I read with fascination AmSci’s book review of “Falling for Science: Objects in Mind” by Sherry Turkle. Dr. Turkle is a professor of sociology at MIT, and though I’ve never met her, it sounds like we would have a lot to talk about. She is most famous for her books on the interactions of people and cyberspace. This latest book is a collection of essays and insights from former students and current professional scientists. They were all asked the same question, “Was there an object you met during childhood or adolescence that had an influence on your path into science?”
My immediate reaction was that the question as posed is a trifle silly (who “meets” objects?) and possibly tendentious, inasmuch as the book review starts with the binary stereotype that “Some people are oriented primarily toward other people, others toward things,” the latter folks being inclined toward science. But as I read on, I appreciated the depth of this insight: that many of us are captivated by the beauty and functionality of objects in our lives. And, like Lorenz’s butterfly, these objects lead us in directions we might not have predicted.
And it put me in mind of Jubal Early, the villain from the ‘philosophical’ Firefly episode, “Objects in Space“. If you haven’t seen the episode, order the DVD. One theme of the episode is the meaning which we humans imbue to physical objects, and how that meaning inheres to the observer, not the object. Joss Whedon has remarked the episode was inspired by Sartre’s Nausea.

Anyway, Proustishly, I recall the many “objects” that I appreciated in my childhood, objects which collectively contributed to the trajectory of my life.
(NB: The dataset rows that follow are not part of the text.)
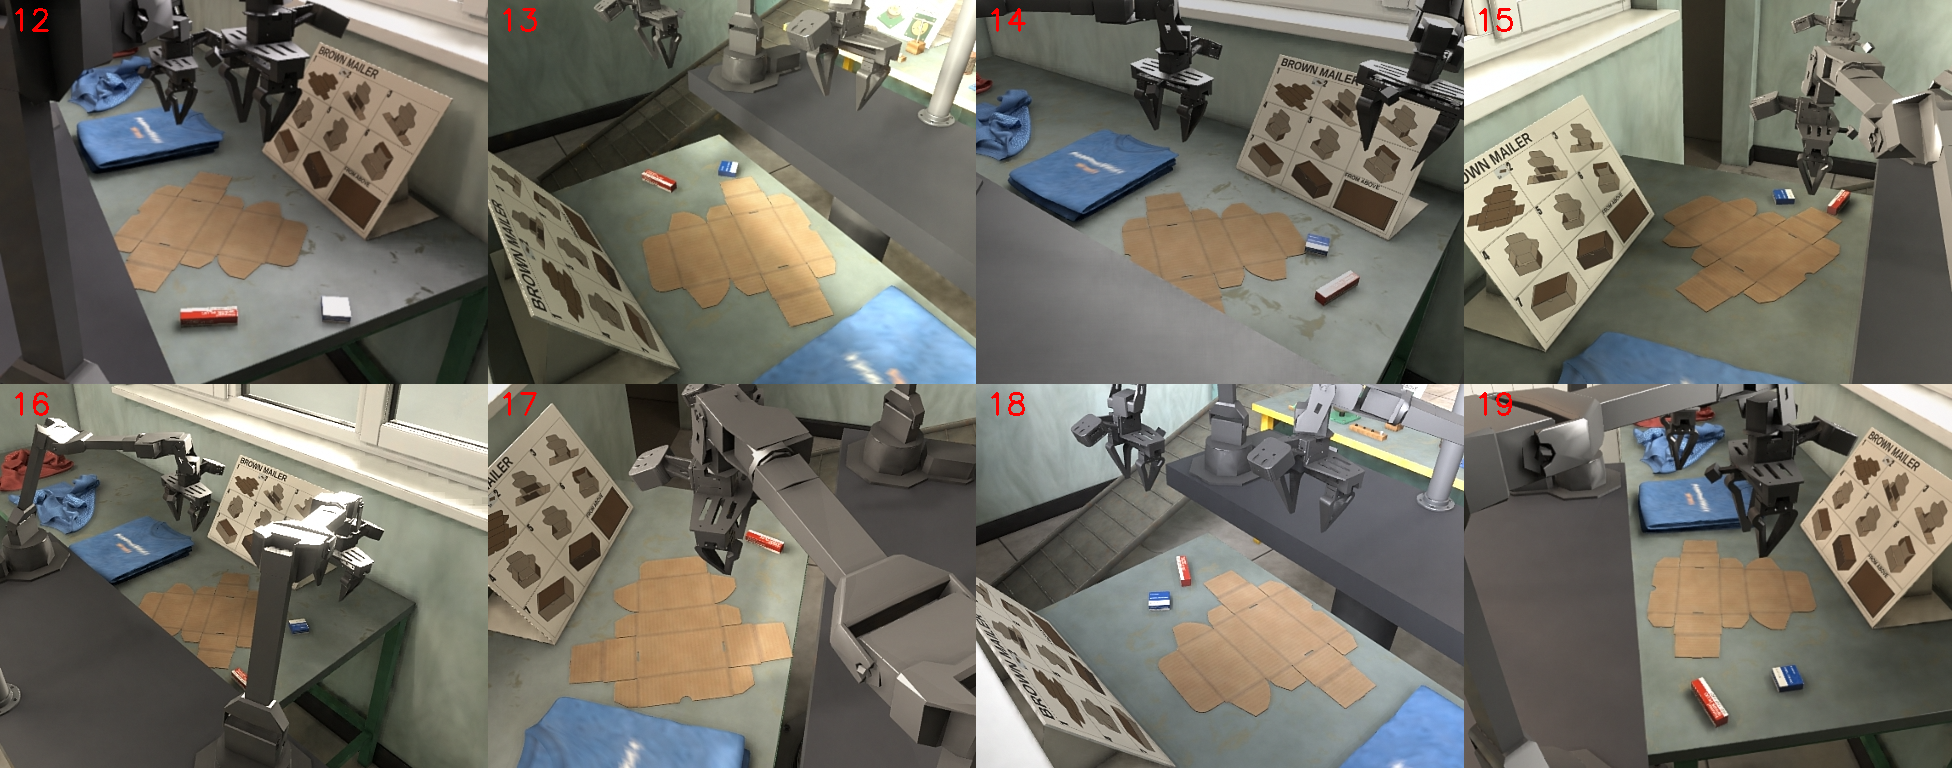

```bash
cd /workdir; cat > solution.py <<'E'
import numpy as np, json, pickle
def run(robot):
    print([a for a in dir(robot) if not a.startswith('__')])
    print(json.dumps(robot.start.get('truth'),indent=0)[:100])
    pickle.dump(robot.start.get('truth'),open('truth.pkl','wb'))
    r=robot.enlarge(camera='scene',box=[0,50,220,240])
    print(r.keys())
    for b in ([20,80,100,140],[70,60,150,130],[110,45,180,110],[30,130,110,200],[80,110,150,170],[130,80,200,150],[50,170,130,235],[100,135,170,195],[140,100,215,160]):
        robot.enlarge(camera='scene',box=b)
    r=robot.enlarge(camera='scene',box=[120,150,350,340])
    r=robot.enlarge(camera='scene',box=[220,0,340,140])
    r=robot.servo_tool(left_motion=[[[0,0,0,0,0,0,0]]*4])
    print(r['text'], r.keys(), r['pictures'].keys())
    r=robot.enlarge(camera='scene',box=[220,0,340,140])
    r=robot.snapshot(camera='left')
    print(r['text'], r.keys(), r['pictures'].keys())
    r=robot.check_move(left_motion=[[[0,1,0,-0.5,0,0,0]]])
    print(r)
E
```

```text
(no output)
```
The first object that sprang to mind was a perfboard “computer” kit, comprising a backboard, six perfboard disks, and a bunch of wires, screws, jumpers, and lights. It came with an instruction manual with dozens of “programs”, which one implemented by installing wires connecting the screws installed on the backboard, and labeling the various positions of the disks, which acted as multipole switches. It had limited capability, of course, the equivalent of about two or three bytes (!) of RAM, but was capable of some non-obvious computation. I suppose on one level its attraction was how it made accessible the mysterious world of computing, but on another level, it struck at that boundary between comprehensible and incomprehensible.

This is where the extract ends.